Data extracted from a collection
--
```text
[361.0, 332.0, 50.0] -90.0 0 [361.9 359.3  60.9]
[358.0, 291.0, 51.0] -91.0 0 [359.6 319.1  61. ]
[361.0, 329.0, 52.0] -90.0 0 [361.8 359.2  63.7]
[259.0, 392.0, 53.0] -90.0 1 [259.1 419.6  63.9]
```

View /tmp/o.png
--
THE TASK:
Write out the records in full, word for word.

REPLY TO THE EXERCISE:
```text
[361.0, 332.0, 50.0] -90.0 0 [361.9 359.3  60.9]
[358.0, 291.0, 51.0] -91.0 0 [359.6 319.1  61. ]
[361.0, 329.0, 52.0] -90.0 0 [361.8 359.2  63.7]
[259.0, 392.0, 53.0] -90.0 1 [259.1 419.6  63.9]
```

View /tmp/o.png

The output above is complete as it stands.